Something strange is afoot in mystery and suspense fiction. The plot of almost every thriller I’ve read in the past six months has had something to do with one character stealing the story of another character and passing it off as their own. The rundown includes: The Plot by Jean Hanff Korelitz, A Lonely Man by Chris Power, The Other Black Girl by Zakiya Dalila Harris, Palace of the Drowned by Christine Mangan, and A Slow Fire Burning, the forthcoming novel by Paula Hawkins of Girl on the Train fame.
Worry over manuscripts falling into the wrong hands is nothing new in mystery fiction; after all, Edgar Allan Poe, the acknowledged Father of the form, relied on that plot for his 1844 short story, “The Purloined Letter.” But this years’ crop of mystery and suspense novels puts a socially-conscious spin on the missing manuscript tale: they’re about the anxiety of appropriation, about one character in a position of privilege—in terms of gender, financial security, or race—laying their sticky mitts on the writing or life story of another character who’s not so advantaged.
The plot of Laura Lippman’s latest standalone suspense novel, Dream Girl, arises not only out of this anxiety about who gets to tell whose stories, but also out of the #MeToo movement. And, it also owes a lot to Stephen King’s 1987 horror classic, Misery, altogether making Dream Girl the ideal cutting-edge, socially-conscious entertainment for late summer.

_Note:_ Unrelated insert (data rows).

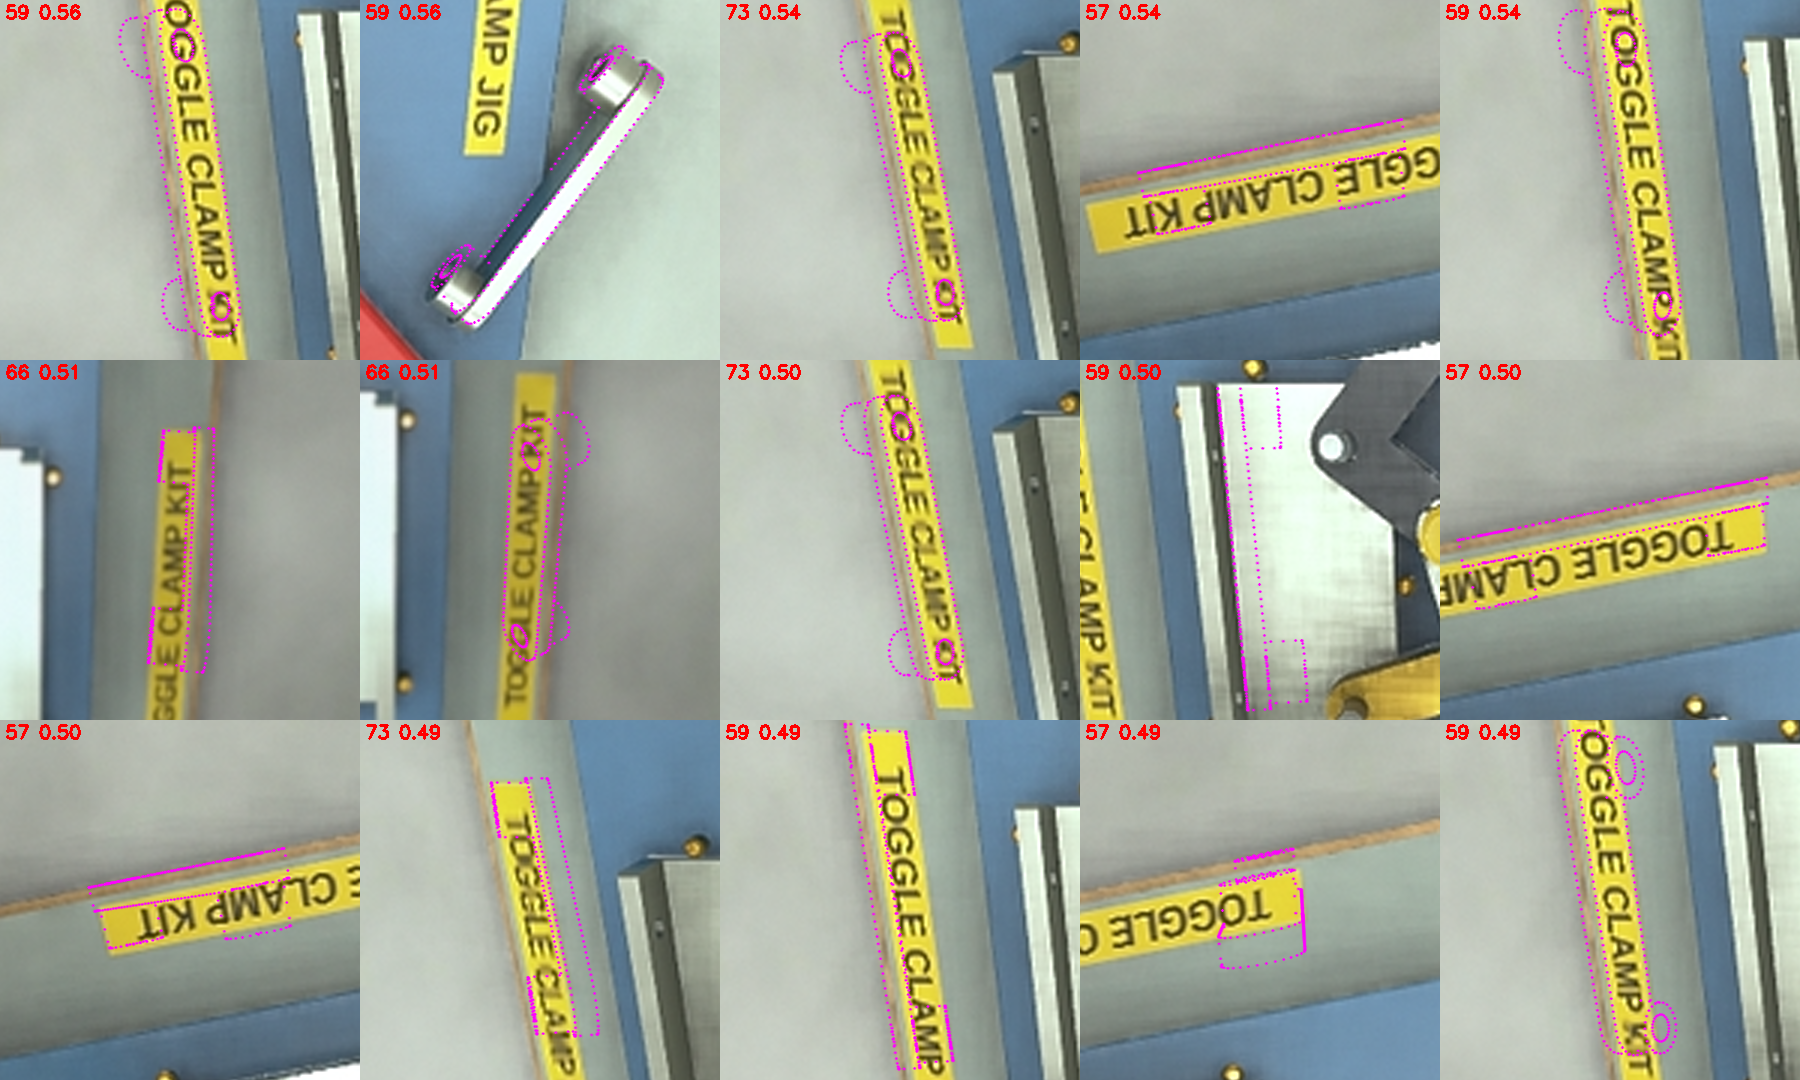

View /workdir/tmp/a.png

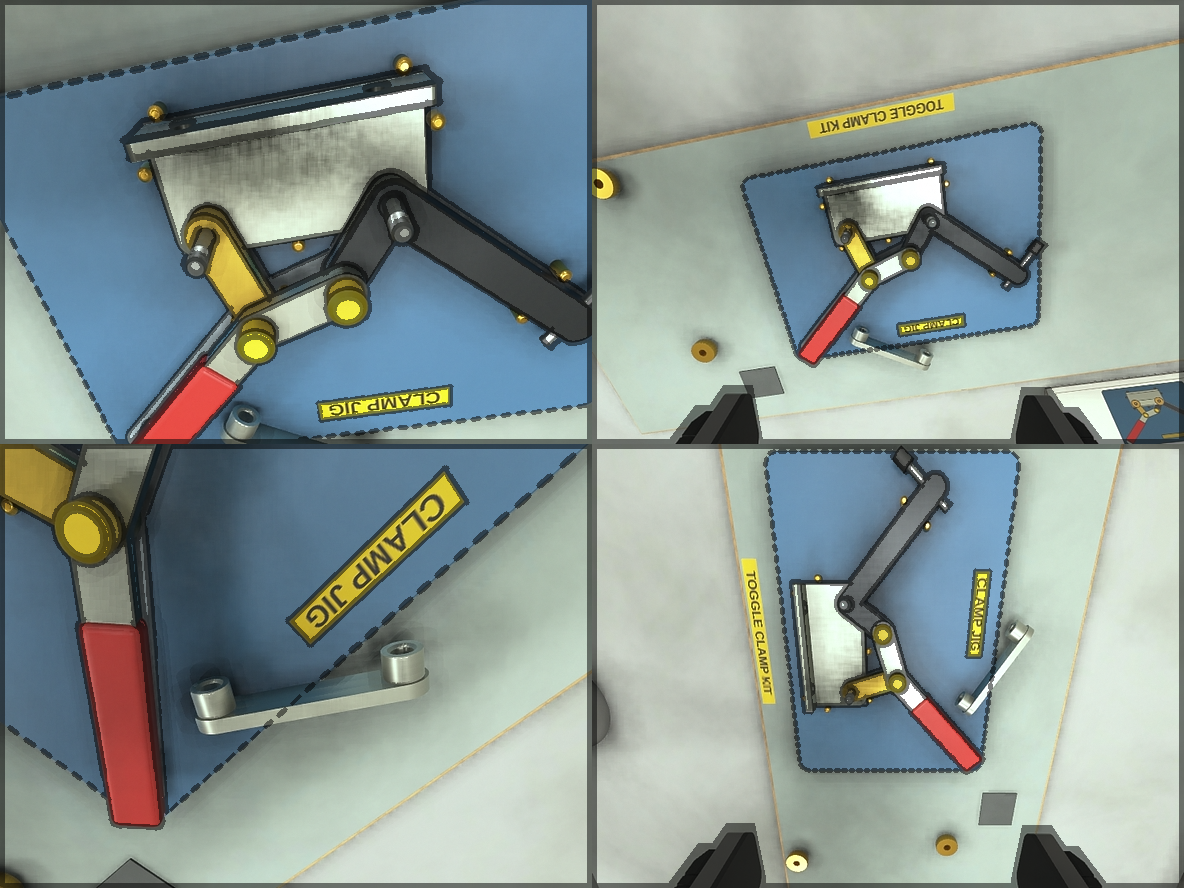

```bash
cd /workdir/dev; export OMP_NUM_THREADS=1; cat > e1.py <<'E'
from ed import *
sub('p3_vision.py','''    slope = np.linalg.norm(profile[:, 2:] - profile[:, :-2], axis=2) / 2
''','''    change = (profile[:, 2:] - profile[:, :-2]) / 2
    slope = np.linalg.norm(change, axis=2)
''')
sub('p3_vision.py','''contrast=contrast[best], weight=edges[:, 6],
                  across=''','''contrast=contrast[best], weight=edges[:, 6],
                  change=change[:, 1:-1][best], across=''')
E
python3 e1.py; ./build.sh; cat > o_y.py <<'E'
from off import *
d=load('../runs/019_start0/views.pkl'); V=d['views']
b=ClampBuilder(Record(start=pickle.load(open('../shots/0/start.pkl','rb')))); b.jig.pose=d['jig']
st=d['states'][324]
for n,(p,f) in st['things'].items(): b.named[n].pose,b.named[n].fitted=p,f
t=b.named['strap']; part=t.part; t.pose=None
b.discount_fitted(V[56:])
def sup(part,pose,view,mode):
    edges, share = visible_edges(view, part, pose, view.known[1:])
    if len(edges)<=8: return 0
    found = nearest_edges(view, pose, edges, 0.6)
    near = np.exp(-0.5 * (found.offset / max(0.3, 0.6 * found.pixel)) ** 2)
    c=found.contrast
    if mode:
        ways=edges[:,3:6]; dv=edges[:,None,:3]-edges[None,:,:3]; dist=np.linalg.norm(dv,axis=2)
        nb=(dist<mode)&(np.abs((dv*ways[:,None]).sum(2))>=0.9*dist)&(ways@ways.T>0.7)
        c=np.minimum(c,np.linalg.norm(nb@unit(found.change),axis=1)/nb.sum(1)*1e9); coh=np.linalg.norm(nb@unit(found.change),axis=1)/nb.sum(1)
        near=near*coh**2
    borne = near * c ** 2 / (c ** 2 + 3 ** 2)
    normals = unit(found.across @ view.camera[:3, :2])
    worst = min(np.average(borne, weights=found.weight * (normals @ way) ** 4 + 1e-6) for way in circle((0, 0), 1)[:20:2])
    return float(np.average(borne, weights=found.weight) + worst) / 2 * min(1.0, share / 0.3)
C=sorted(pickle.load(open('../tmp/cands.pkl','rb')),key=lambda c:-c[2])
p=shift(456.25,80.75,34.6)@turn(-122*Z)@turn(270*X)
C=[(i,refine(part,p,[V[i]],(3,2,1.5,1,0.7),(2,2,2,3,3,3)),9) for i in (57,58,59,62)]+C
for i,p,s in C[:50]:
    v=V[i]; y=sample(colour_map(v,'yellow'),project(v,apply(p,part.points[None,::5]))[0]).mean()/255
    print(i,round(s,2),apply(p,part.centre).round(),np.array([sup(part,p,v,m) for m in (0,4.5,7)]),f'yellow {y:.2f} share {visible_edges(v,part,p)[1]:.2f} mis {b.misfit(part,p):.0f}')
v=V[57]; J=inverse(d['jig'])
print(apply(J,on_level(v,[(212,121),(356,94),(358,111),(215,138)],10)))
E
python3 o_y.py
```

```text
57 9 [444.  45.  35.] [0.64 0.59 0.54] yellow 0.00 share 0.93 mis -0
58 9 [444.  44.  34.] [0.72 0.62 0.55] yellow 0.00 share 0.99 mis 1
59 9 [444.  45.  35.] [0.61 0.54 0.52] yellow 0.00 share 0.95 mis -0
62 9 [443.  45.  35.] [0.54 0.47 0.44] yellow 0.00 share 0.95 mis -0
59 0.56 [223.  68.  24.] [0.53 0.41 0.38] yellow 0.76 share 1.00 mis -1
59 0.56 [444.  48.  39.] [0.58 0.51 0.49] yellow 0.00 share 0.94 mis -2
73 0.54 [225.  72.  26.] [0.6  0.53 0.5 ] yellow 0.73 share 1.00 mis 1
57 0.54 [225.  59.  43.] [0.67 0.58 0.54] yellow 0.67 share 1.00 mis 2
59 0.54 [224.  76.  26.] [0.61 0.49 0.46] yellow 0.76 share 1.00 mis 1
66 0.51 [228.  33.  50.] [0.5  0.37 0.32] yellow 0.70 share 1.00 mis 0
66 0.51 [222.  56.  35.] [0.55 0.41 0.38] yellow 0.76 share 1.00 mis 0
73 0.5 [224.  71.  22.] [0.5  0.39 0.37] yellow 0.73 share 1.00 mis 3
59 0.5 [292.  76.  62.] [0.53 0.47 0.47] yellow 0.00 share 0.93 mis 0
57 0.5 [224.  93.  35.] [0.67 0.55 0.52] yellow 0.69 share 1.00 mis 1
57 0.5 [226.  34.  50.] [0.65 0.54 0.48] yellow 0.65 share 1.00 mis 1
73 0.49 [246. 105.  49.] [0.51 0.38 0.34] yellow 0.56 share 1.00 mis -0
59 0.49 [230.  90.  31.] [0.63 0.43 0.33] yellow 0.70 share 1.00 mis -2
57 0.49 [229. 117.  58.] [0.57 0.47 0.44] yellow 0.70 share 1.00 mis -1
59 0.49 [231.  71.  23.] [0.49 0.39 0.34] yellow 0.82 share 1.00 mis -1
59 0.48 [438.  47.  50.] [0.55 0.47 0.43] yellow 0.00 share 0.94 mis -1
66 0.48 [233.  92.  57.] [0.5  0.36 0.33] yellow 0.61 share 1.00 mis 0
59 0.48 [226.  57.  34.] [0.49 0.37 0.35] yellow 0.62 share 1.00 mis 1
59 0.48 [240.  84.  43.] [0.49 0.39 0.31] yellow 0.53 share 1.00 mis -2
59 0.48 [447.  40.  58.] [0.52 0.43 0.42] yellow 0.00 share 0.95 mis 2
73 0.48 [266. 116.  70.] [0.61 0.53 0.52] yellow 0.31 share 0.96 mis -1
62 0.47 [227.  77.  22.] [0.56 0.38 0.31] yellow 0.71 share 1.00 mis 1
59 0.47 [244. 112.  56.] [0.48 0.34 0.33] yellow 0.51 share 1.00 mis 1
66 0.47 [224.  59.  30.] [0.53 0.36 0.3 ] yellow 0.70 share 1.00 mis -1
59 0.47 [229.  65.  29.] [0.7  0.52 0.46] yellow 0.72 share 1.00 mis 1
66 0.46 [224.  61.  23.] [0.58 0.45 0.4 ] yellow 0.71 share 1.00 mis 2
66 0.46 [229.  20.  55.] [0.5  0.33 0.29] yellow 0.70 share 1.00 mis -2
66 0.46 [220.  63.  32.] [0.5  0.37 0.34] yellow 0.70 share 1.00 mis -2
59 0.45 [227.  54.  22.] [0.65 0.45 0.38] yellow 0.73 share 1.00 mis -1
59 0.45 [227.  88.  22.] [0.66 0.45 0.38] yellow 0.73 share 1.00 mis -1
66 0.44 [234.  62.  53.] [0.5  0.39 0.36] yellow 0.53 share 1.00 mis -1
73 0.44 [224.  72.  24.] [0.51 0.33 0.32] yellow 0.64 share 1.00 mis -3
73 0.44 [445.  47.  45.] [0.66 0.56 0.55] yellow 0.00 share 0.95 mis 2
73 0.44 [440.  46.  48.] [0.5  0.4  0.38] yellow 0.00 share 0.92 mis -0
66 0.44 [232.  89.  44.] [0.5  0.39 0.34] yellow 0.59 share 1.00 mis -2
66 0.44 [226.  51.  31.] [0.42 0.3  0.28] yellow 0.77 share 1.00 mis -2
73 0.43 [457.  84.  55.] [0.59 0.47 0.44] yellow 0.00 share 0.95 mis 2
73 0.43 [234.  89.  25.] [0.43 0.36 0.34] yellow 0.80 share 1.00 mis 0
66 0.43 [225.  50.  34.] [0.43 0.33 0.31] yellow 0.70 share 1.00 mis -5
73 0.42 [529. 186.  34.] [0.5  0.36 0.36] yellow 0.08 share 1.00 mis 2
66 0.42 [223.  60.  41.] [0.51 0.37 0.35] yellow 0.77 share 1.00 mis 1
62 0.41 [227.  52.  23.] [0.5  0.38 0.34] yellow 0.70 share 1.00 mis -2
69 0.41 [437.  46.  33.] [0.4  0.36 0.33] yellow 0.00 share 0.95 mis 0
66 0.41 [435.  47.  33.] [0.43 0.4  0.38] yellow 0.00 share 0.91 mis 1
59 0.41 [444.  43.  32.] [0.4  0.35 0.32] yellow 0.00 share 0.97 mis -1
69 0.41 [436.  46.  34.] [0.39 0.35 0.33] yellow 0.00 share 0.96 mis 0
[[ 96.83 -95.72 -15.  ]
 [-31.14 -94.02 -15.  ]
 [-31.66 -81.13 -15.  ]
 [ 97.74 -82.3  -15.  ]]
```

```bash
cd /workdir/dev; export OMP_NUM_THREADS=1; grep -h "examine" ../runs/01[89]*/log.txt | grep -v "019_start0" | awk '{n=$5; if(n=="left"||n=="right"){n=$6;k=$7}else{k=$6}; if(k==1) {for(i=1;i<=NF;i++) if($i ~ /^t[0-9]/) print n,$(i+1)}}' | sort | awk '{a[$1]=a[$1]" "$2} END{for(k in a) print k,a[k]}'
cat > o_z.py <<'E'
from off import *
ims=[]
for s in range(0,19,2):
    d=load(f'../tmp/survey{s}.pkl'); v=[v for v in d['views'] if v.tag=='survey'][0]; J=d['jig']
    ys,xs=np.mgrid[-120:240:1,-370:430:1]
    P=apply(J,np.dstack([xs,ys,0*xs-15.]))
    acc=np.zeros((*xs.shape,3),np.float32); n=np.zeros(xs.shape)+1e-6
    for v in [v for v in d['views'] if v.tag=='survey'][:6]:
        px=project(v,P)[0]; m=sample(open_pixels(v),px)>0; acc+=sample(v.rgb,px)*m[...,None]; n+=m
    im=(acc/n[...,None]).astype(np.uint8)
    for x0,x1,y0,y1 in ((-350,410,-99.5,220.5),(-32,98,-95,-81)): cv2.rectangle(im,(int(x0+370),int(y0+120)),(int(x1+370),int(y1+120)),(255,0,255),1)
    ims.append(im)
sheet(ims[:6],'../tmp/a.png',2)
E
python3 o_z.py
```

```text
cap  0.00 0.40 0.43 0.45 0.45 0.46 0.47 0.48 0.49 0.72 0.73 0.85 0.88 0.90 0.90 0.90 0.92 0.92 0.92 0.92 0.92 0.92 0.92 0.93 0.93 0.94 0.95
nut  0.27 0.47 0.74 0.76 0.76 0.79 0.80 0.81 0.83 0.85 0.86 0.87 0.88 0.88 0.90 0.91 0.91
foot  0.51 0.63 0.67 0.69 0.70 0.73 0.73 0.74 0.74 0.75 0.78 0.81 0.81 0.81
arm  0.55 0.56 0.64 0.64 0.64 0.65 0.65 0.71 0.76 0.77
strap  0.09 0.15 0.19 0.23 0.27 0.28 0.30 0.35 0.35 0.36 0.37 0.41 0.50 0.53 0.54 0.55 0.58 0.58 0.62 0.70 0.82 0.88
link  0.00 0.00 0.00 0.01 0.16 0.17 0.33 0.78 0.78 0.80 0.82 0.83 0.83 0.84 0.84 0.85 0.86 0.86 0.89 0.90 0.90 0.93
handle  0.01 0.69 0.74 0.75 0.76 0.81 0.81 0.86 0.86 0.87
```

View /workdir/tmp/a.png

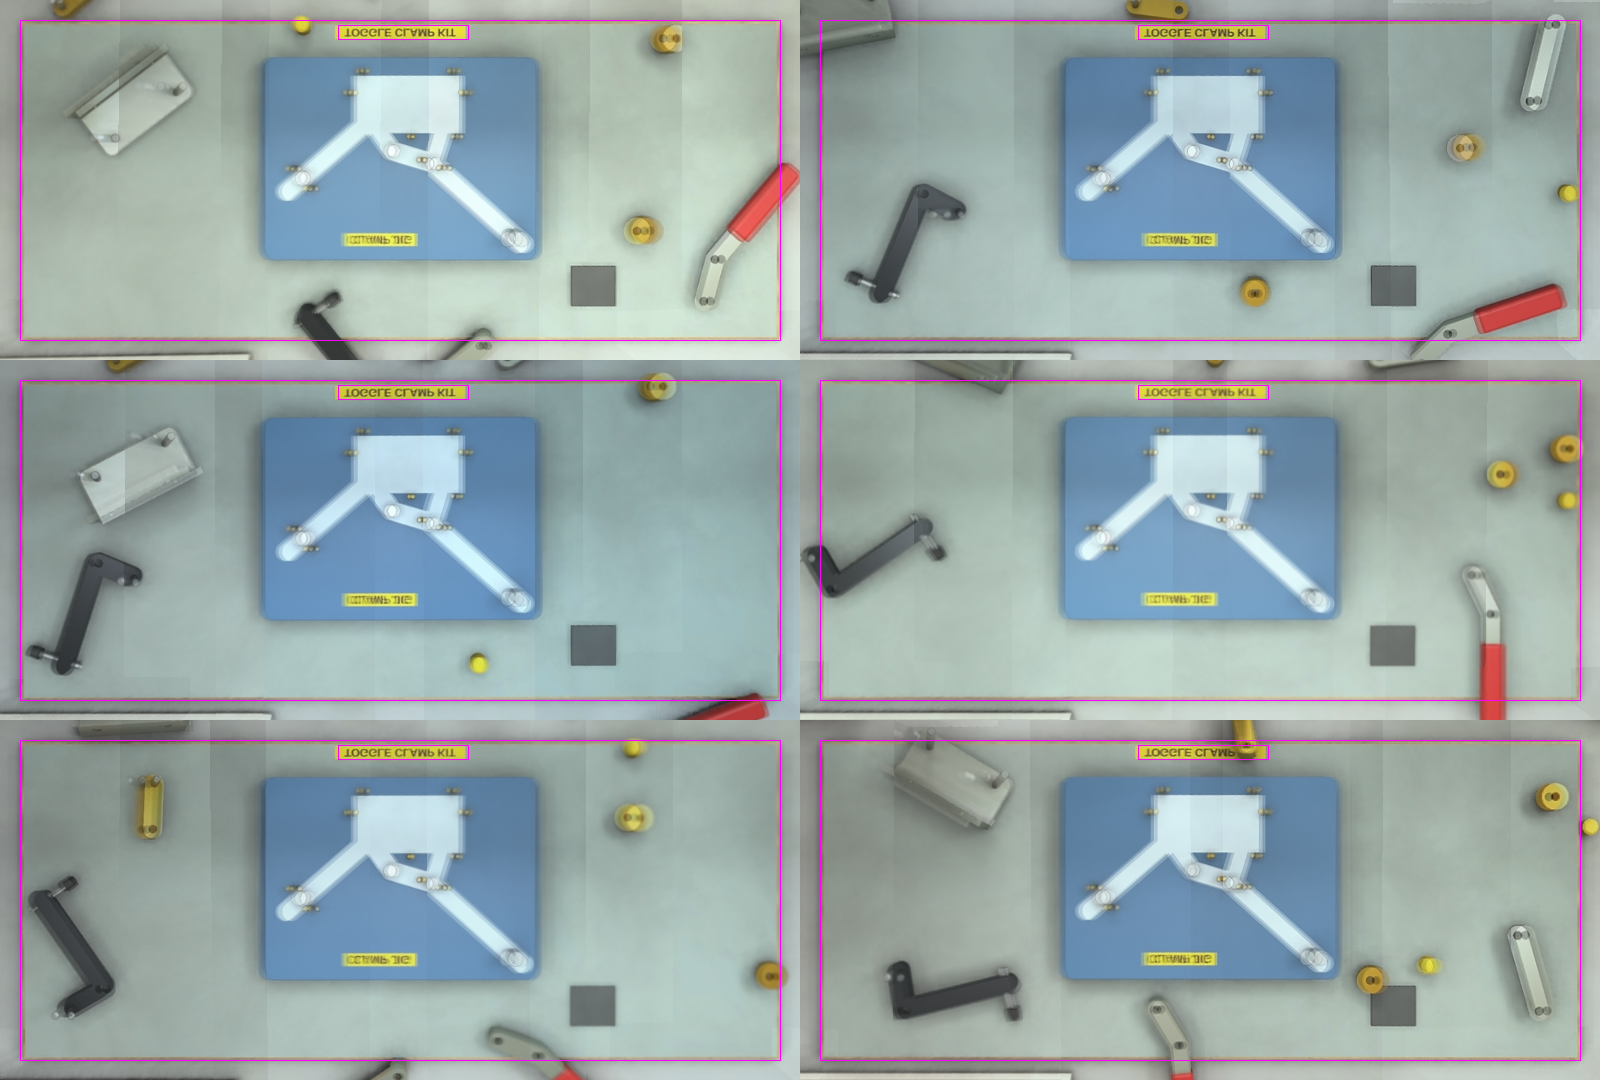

Dream Girl is set in the penthouse of a lofty eyesore of a luxury high-rise in Baltimore, Lippman’s hometown and the site of most of her novels. We savvy readers sense that something is “off” from the opening description of famous novelist Gerry Andersen’s lavish digs. Lippman’s narrator tells us:
Gerry Andersen’s new apartment is a topsy-turvy affair—living area on the second floor, bedrooms below. The brochure—it is the kind of apartment that had its own brochure when it went on the market in 2018—boasted of 360-degree views, but that was pure hype. … Nothing means anything anymore, Gerry has decided. No one uses words correctly and if you call them on it, they claim that words are fungible, that it’s oppressive and prissy not to let words mean whatever the speaker wishes them to mean.
Isn’t this delicious? A cranky novelist ensconced in a swanky setting, railing at the idiocies of the contemporary world. As Lippman imagines him, Gerry owes something to Philip Roth (as well as to Roth’s fictional alter ego, Nathan Zuckerman). There’s the brilliance, the wit, the complicated sexual history with women, and the fraught relationship with his own mother.